Adjusted analyses indicated that only age was inversely associated with vigorous physical activity: participants aged 65 + years were 57% less likely to do any vigorous intensity physical activity than those who were 45-54years. However, approximately one third of both men and women did at least one minute per day in vigorous intensity activities. This is important given previous research showing small amounts of high-intensity habitual physical activity, such as one minute per day, can be beneficial for health (10, 11). This type of physical activity participation may provide more viable opportunities for people reluctant or disinterested in vigorous activity participation generally.

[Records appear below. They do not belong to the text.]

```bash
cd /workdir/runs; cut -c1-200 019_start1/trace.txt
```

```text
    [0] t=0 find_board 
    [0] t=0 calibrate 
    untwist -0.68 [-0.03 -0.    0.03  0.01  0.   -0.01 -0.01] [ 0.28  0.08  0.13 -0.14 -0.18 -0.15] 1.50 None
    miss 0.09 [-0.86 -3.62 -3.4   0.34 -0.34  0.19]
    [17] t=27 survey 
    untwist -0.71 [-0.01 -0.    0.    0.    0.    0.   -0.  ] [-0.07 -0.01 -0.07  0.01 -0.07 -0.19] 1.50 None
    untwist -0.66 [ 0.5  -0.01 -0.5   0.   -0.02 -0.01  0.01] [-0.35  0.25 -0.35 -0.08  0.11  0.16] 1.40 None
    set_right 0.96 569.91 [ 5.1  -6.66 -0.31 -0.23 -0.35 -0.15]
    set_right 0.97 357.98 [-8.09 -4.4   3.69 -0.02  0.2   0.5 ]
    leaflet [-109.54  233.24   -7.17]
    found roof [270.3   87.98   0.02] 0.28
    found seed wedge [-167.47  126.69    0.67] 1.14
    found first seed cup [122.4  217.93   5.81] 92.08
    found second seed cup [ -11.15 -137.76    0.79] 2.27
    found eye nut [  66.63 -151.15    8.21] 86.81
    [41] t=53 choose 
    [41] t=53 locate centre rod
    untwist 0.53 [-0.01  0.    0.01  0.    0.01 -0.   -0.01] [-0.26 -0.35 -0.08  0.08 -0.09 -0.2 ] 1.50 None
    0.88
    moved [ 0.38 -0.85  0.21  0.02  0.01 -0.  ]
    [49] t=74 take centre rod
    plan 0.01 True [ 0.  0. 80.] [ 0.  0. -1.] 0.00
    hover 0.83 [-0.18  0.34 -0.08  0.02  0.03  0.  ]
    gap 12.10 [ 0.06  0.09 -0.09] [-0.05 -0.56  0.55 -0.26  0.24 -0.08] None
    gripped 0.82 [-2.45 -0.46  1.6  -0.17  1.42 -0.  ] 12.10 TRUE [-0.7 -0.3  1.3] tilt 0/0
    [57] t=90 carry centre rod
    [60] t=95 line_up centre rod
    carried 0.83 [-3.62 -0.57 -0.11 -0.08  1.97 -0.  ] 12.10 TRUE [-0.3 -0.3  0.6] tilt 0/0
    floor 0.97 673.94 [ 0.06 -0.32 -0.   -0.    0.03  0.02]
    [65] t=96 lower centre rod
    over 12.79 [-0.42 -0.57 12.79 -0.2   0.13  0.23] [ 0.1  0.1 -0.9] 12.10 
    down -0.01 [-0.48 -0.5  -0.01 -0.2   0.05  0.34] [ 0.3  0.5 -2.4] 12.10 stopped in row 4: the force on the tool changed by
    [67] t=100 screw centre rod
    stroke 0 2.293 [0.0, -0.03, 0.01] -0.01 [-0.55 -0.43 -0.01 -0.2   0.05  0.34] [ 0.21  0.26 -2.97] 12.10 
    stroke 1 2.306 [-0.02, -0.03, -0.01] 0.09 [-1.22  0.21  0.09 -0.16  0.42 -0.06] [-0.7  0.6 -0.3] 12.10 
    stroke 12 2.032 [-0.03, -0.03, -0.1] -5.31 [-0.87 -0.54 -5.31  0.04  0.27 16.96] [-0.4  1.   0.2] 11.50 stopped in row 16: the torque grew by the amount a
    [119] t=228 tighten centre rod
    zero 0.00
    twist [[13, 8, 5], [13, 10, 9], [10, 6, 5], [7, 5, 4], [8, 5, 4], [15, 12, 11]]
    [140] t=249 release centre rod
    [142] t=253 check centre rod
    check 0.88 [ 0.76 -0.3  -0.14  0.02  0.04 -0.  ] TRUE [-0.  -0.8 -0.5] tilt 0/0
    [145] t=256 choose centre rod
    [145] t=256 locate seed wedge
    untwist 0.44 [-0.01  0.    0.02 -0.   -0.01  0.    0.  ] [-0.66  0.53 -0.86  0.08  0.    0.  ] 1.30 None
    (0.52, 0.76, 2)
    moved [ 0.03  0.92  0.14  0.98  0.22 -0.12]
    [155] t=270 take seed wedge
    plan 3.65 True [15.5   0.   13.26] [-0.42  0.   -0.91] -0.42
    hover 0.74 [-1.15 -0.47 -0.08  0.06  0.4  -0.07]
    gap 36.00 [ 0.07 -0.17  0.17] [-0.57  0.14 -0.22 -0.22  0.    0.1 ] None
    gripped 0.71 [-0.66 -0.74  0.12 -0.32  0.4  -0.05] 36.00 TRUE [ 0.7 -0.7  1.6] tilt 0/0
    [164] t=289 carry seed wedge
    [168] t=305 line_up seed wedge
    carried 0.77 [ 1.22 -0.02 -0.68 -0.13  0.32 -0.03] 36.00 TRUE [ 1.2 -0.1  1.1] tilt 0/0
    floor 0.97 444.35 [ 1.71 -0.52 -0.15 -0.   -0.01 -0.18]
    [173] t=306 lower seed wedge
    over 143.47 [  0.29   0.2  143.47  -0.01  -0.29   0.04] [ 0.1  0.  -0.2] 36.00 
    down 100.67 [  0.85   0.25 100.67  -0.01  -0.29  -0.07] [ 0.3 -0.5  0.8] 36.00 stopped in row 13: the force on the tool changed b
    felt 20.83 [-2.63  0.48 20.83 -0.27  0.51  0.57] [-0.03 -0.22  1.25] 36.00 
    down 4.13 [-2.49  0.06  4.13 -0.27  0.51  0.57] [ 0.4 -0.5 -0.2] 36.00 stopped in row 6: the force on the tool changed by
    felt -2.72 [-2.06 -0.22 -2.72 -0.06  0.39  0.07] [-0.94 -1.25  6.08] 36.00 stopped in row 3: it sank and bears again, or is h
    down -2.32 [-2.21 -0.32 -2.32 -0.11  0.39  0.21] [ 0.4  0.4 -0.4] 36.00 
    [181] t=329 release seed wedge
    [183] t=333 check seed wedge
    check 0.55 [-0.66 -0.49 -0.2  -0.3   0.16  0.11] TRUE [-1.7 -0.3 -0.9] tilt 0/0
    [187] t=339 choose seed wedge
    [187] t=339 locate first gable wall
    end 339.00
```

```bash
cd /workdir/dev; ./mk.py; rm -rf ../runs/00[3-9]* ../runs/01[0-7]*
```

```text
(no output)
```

This study has several strengths. Physical activity was measured using accelerometry which is less susceptible to the biases associated with recall and social desirability intrinsic to self-reported measures (4). The use of device measured MVPA accumulated in different bout lengths provides the opportunity to understand the potential importance of less structured activities (i.e. activities that were not sustained for at least 10 minutes), accumulated throughout the day, for health outcomes. The use of raw data is a strength because it allows comparability between studies, regardless of decisions about data processing (13). The participants were part of a larger randomly selected population-based sample, which enabled us to examine a range of sociodemographic variables and contributes to the generalisability of results.
Some limitations of our study should be considered. This study was based on data from a subsample of the original cohort. Although the analytical sample is likely representative of Brisbane residents, there is slight over representation of individuals with high socioeconomic position, who tend to more active (based on self-report data) than more disadvantaged participants (16). Hence physical activity levels in our study may be overestimated. By estimating physical activity using accelerometers, we were unable to provide the context or domains (e.g. leisure, transportation, work-based) of physical activity. Future studies could integrate objective measures of physical activity and self-report data for more description. Studies could also use GPS data to identify the local and type of physical activity. This study was conducted in one major metropolitan city in Australia, which may not generalise to other areas, in particular rural and remote locations. As the study participants were drawn from those who had a history of responding to the larger mail study, it may be that the participants were healthier and more interested in the study focus.